Ah, well, the country has survived bad leaders before.
As for China, I wouldn't overrate Xi.
China's economy has stopped growing, its population is shrinking -- by around 3 million last year -- and it's rapidly aging. In fact, the -working age- population of China has dropped by 80 million at least in the last decade. Ten million just last year, and the decline in both totals and working-age is increasing.
It's military hasn't fought anyone since they took a slap at Vietnam in 1979, and is riddled with corruption -- promotions are quasi-openly bought and sold.
Kaor, Mr. Stirling!
Adam Smith famously said nations can tolerate a good deal of ruination. But, how much ruination can the US (or the UK, for that matter) endure before something crucial breaks?

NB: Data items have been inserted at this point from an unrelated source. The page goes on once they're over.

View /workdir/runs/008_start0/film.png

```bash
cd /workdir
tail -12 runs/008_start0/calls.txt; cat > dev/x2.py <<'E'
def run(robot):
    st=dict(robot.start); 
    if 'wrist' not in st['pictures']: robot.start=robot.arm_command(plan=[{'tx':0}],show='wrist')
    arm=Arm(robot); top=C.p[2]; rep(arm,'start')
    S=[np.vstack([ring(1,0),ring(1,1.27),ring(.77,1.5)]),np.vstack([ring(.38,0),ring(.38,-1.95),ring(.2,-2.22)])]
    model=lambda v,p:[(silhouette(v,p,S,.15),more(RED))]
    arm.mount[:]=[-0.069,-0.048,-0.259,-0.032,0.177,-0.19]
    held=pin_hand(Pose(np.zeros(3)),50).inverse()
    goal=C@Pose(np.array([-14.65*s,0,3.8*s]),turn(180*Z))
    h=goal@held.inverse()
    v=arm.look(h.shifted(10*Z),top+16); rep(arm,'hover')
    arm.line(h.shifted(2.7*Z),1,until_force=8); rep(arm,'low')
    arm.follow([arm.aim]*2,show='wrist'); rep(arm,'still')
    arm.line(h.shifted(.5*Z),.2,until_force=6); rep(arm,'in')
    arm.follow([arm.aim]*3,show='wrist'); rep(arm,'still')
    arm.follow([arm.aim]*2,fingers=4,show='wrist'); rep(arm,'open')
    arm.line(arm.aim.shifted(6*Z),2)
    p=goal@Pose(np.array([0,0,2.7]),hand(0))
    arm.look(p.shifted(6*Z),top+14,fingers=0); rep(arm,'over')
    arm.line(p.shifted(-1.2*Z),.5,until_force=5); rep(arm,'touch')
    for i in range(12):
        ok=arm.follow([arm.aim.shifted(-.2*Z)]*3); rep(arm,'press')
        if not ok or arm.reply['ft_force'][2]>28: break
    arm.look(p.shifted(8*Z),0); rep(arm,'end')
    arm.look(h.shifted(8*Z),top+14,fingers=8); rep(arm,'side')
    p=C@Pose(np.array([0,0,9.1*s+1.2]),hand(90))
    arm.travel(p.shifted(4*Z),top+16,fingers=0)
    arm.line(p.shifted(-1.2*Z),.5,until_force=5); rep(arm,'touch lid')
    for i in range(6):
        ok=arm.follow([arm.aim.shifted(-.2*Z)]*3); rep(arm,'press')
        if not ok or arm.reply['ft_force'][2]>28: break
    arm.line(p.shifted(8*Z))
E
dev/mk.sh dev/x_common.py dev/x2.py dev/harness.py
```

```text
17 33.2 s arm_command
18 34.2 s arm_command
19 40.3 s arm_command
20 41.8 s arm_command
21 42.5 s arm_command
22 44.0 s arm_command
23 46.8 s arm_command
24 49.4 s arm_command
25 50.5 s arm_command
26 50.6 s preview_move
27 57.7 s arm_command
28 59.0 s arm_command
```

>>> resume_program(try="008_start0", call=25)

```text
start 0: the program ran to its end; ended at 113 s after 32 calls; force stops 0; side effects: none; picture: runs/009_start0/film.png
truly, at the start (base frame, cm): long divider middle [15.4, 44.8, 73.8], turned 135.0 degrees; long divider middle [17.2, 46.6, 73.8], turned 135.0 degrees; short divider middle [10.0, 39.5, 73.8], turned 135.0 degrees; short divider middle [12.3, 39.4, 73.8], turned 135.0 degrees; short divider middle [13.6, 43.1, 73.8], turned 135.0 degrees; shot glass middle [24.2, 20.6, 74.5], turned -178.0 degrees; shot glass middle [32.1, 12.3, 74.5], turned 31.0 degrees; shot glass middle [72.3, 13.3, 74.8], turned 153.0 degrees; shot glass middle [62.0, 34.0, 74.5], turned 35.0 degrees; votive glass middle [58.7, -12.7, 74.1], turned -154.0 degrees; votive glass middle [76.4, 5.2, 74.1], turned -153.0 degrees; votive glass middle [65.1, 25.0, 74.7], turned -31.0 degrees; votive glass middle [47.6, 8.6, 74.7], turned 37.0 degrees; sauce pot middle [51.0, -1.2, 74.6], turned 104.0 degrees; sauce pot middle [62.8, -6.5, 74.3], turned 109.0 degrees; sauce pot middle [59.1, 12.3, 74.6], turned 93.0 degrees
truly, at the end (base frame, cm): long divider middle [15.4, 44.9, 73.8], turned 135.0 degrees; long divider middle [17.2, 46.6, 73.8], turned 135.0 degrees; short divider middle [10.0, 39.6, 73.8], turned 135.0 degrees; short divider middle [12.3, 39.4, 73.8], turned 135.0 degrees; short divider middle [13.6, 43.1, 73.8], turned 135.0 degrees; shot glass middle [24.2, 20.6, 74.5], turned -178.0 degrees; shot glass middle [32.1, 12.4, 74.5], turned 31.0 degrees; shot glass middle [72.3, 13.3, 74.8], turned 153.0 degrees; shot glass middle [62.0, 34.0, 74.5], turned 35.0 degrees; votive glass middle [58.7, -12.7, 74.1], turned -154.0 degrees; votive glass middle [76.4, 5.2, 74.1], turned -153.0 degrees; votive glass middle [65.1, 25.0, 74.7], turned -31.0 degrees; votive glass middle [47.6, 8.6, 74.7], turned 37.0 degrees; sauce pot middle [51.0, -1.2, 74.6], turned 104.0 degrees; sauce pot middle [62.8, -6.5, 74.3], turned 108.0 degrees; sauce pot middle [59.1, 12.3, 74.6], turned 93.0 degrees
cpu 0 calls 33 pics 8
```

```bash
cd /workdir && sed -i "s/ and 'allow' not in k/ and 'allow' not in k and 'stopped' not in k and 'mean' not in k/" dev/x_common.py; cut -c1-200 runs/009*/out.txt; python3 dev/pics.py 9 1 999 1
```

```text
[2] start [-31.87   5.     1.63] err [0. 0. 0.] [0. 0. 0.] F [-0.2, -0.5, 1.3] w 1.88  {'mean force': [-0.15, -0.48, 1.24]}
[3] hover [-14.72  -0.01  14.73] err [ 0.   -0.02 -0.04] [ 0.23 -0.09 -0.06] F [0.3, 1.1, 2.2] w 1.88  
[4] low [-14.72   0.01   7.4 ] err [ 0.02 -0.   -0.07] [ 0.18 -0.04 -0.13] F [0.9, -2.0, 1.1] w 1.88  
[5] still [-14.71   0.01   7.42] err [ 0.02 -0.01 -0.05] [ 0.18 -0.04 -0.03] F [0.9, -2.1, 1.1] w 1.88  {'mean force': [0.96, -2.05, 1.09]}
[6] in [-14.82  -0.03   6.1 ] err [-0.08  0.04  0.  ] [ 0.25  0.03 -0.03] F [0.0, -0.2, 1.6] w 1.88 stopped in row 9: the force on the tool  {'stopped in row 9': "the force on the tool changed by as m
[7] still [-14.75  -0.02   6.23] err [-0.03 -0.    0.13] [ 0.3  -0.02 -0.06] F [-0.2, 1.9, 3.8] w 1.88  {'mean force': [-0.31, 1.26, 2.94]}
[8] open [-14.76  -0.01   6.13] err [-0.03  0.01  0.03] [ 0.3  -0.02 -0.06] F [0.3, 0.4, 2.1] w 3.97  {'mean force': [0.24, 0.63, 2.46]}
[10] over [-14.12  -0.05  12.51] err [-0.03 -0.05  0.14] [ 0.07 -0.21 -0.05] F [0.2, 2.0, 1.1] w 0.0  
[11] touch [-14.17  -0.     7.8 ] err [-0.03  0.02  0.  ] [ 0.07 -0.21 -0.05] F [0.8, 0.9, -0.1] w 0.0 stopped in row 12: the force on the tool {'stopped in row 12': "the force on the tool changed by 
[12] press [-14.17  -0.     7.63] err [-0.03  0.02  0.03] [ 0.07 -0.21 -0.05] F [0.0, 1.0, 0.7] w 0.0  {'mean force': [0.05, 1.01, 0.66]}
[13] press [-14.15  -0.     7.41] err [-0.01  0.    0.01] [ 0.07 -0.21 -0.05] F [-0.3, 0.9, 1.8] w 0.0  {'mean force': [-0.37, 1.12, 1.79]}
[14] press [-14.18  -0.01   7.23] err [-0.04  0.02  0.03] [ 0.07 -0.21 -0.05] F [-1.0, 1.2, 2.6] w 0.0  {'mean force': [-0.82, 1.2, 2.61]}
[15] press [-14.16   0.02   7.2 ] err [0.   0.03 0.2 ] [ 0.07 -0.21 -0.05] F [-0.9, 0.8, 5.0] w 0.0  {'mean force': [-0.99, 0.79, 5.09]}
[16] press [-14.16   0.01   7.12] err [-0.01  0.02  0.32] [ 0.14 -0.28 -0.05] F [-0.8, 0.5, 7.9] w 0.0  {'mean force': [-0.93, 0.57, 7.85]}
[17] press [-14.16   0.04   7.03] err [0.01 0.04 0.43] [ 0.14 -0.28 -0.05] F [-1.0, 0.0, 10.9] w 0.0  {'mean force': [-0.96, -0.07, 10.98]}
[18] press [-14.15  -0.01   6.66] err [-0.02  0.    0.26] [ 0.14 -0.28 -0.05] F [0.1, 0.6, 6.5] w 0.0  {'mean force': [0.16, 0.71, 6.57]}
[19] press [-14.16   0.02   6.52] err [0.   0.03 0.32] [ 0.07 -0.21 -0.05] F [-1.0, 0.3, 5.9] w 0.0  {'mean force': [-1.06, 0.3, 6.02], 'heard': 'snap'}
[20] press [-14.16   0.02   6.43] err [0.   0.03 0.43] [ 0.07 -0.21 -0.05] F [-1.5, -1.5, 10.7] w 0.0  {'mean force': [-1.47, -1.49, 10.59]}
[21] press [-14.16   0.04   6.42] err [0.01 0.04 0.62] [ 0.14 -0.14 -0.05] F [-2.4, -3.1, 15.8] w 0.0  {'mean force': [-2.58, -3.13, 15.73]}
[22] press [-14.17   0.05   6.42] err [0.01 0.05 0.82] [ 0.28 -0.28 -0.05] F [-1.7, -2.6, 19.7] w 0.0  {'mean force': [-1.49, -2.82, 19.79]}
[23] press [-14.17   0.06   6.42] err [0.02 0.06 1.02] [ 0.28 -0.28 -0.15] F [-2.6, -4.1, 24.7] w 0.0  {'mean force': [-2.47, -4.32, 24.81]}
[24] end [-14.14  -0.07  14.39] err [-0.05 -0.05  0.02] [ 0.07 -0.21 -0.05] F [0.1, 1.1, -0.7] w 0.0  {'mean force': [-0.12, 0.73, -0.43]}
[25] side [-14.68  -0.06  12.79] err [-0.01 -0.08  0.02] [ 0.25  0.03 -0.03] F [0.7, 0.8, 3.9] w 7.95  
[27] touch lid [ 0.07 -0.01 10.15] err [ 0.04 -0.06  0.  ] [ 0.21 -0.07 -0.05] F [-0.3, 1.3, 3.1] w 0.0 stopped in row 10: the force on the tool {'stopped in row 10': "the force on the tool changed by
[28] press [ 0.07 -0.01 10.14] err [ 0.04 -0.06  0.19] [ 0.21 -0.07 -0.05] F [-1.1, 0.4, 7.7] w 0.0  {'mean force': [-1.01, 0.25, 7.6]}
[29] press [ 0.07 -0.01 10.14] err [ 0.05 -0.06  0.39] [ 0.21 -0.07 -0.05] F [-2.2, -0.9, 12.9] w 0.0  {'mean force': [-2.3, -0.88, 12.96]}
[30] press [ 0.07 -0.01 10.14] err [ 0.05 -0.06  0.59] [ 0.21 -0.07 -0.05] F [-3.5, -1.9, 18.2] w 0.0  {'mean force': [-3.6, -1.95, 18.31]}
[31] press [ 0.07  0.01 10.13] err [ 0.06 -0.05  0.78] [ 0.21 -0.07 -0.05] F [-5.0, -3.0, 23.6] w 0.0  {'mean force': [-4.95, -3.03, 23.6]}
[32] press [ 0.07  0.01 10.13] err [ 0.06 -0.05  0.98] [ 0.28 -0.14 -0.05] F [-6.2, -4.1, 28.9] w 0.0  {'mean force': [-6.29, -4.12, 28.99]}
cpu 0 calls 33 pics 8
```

Understood, what you said about the need to avoid thinking Xi is ten feet tall and a mastermind of guile. But the problems China is suffering that you listed could make Xi desperate, that he has to strike before things get really bad inside China. Such as making a grab for Taiwan. And if a weak, senile, incompetent President like "Josip" is reelected, that would Xi more time for truly dangerous trouble making.
Ad astra! Sean
Sean: my take is that powers with nuclear weapons -can't- fight each other straight-up. Neither will accept a real defeat without blowing everything up.
Nuclear war is like the proverbial knife-fight: the -winner- goes to Emergency Care.
Kaor, Mr. Stirling!
I hope you are right, but I do expect wars and conflicts at lower levels of intensity, esp. with rival powers striking at enemies thru proxies and clients, as Iran has been doing. And I don't think it's totally impossible for nations with nukes to use them--if they think they can get away with that.
Ad astra! Sean
Kaor, Mr. Stirling!
This discussion, involving as it did my repeated mentions of Sun Tzu's THE ART OF WAR, made me decide to reread Samuel Griffiths' translation of that work.